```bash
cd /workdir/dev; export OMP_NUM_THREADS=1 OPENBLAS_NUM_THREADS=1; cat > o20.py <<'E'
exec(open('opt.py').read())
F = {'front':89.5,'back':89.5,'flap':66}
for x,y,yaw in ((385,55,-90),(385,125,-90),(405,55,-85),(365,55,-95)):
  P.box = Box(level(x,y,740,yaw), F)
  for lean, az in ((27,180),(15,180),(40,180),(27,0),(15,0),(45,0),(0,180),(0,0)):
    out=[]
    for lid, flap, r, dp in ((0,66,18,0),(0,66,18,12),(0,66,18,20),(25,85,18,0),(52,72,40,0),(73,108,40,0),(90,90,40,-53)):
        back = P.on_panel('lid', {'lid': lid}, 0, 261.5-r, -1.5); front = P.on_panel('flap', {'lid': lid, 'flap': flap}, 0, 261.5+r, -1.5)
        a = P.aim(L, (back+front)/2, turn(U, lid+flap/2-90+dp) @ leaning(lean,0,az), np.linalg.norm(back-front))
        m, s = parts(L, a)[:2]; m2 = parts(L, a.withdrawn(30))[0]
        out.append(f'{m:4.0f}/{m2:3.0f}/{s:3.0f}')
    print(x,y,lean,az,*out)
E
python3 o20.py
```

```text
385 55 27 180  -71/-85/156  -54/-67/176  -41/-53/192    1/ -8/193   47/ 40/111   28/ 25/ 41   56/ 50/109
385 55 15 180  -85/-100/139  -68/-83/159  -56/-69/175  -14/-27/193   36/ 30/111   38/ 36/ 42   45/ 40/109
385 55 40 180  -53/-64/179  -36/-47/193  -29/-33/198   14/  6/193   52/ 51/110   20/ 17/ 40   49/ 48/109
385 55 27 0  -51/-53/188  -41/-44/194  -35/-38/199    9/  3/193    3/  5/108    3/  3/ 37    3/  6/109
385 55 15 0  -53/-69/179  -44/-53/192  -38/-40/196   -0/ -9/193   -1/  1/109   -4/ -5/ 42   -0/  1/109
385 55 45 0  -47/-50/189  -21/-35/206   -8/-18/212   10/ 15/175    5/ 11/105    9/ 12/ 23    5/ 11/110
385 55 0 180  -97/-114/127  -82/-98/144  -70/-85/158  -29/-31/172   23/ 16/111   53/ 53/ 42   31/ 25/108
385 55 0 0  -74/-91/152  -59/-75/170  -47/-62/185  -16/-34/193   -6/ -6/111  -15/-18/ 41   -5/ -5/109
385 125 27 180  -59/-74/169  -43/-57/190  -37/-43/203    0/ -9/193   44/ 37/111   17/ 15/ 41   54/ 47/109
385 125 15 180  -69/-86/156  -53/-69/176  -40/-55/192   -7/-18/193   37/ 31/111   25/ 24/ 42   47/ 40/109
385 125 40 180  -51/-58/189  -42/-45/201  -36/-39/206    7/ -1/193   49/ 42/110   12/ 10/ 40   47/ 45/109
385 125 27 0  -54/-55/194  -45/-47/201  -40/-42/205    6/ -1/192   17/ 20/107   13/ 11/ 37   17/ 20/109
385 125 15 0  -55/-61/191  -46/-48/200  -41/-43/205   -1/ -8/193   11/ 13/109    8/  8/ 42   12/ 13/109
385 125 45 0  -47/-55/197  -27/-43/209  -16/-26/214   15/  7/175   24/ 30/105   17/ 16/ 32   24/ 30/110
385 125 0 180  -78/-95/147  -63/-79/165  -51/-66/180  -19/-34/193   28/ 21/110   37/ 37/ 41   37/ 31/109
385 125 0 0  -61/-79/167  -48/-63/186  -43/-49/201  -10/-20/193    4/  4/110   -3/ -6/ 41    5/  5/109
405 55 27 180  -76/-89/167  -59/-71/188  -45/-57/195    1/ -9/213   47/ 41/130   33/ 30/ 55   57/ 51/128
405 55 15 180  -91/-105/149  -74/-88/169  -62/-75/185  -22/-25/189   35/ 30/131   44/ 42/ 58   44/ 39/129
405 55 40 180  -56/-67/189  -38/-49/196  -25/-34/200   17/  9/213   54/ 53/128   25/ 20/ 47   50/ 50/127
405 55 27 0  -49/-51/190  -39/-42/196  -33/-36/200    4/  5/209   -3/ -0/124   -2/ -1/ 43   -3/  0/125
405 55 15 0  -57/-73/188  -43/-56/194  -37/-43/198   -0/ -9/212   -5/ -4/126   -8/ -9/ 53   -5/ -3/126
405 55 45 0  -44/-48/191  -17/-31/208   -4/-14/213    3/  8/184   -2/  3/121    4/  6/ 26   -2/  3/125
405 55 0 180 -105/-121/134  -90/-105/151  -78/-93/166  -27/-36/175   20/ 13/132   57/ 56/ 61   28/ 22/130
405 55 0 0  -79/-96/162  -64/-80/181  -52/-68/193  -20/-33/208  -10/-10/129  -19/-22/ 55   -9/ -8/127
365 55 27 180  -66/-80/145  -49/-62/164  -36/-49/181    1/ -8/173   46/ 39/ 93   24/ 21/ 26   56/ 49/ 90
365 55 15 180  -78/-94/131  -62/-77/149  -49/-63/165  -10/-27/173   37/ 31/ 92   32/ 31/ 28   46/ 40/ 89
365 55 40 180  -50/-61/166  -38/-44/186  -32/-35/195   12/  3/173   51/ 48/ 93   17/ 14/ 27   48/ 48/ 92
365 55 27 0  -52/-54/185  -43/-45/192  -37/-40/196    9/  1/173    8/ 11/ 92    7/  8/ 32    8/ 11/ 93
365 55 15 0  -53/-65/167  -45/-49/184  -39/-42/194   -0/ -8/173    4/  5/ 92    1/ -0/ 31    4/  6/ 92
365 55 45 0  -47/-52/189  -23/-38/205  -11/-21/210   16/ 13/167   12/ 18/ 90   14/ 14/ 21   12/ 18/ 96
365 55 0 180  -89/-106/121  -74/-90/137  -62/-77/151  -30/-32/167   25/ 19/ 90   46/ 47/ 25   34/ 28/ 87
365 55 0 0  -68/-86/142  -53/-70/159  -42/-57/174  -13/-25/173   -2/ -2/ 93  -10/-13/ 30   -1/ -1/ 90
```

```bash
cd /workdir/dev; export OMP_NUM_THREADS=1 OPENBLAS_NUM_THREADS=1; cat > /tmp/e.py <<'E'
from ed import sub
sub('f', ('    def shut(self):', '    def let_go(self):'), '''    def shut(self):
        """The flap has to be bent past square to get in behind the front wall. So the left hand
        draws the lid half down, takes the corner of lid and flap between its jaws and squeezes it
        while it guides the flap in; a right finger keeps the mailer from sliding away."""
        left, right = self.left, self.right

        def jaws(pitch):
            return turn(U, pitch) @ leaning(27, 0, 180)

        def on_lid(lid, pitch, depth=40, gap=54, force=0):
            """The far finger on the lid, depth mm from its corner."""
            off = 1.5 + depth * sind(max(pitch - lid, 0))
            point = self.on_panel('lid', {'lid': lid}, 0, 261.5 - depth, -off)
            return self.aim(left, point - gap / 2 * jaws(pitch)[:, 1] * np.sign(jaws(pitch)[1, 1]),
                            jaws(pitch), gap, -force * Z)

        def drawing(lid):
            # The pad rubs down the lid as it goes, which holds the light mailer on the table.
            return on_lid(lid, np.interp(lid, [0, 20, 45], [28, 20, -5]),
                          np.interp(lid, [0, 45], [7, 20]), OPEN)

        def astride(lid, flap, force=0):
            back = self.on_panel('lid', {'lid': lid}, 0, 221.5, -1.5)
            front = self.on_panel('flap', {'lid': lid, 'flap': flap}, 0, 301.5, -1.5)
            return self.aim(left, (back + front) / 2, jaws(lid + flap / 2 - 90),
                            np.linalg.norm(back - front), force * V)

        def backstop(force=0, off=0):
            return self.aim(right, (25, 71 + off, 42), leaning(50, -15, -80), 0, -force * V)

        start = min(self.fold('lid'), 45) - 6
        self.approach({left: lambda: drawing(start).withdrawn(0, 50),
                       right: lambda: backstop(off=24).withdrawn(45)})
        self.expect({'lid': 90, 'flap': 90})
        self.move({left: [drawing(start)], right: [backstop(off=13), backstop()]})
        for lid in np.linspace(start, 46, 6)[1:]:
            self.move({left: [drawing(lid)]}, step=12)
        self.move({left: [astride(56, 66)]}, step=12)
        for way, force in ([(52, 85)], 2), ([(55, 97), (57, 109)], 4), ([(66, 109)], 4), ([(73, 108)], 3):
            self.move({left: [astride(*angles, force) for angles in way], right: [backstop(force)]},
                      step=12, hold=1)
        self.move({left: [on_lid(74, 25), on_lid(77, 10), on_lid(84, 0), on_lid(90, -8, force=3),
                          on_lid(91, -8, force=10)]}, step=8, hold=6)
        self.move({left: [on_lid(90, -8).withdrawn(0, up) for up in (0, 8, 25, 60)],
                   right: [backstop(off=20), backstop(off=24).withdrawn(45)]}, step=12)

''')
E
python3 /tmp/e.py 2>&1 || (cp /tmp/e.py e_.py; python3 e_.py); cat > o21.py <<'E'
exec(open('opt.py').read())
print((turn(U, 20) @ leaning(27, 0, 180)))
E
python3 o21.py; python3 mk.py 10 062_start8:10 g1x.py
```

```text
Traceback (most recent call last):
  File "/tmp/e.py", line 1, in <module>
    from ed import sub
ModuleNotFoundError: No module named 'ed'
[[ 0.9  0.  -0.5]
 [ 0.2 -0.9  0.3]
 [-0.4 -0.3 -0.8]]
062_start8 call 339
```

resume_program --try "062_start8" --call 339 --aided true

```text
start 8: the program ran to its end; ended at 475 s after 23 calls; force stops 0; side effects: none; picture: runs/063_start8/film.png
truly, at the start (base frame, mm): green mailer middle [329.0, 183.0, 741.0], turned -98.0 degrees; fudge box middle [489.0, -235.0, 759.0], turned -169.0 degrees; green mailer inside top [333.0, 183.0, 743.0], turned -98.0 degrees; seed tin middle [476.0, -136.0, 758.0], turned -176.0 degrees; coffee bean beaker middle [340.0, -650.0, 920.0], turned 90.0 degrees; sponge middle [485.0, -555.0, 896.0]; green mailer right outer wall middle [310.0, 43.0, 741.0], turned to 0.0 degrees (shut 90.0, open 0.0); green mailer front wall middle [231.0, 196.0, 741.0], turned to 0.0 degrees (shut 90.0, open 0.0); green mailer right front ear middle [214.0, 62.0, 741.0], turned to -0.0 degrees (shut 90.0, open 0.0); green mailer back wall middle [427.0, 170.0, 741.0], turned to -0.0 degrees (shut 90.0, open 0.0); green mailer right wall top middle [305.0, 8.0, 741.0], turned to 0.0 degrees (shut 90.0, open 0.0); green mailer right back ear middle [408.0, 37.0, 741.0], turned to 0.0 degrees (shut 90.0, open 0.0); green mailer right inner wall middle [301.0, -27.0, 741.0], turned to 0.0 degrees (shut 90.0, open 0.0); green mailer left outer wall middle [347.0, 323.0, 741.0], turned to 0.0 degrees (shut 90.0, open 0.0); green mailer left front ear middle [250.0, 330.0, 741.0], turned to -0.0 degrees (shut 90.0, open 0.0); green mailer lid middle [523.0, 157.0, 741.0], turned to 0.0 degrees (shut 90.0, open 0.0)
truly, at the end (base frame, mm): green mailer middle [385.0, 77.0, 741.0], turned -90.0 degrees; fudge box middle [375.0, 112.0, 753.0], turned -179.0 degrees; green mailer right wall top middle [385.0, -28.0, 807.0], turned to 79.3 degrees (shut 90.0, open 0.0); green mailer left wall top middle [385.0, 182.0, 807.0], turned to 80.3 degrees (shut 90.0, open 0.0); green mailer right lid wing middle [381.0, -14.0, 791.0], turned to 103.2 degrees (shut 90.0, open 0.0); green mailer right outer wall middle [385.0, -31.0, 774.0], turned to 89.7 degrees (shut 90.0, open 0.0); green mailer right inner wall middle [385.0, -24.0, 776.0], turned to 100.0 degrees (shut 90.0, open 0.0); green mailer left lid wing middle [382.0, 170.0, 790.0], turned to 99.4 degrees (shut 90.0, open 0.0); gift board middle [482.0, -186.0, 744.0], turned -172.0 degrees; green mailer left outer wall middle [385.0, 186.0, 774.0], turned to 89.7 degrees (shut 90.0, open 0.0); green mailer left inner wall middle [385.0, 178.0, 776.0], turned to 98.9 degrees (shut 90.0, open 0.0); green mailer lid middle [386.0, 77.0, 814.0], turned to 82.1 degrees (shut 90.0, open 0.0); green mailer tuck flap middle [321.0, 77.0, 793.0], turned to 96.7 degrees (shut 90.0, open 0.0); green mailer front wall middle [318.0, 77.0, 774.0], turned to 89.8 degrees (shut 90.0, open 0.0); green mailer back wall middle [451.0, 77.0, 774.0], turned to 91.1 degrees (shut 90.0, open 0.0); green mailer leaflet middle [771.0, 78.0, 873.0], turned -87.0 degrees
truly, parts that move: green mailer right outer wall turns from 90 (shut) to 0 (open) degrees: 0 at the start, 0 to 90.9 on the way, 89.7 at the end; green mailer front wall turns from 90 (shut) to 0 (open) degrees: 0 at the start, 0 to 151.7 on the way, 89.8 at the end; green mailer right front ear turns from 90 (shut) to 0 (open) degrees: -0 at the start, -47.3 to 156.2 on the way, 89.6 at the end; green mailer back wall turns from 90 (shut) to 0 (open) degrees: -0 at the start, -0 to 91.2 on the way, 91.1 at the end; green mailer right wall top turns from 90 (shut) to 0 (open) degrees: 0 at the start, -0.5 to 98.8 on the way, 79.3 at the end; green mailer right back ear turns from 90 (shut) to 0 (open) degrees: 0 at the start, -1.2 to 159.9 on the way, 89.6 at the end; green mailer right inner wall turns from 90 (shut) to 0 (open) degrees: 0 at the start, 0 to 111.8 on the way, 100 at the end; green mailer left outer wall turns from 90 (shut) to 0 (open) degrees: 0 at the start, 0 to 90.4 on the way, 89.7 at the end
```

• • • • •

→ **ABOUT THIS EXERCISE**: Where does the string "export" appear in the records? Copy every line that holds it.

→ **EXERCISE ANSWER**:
cd /workdir/dev; export OMP_NUM_THREADS=1 OPENBLAS_NUM_THREADS=1; cat > o20.py <<'E'
cd /workdir/dev; export OMP_NUM_THREADS=1 OPENBLAS_NUM_THREADS=1; cat > /tmp/e.py <<'E'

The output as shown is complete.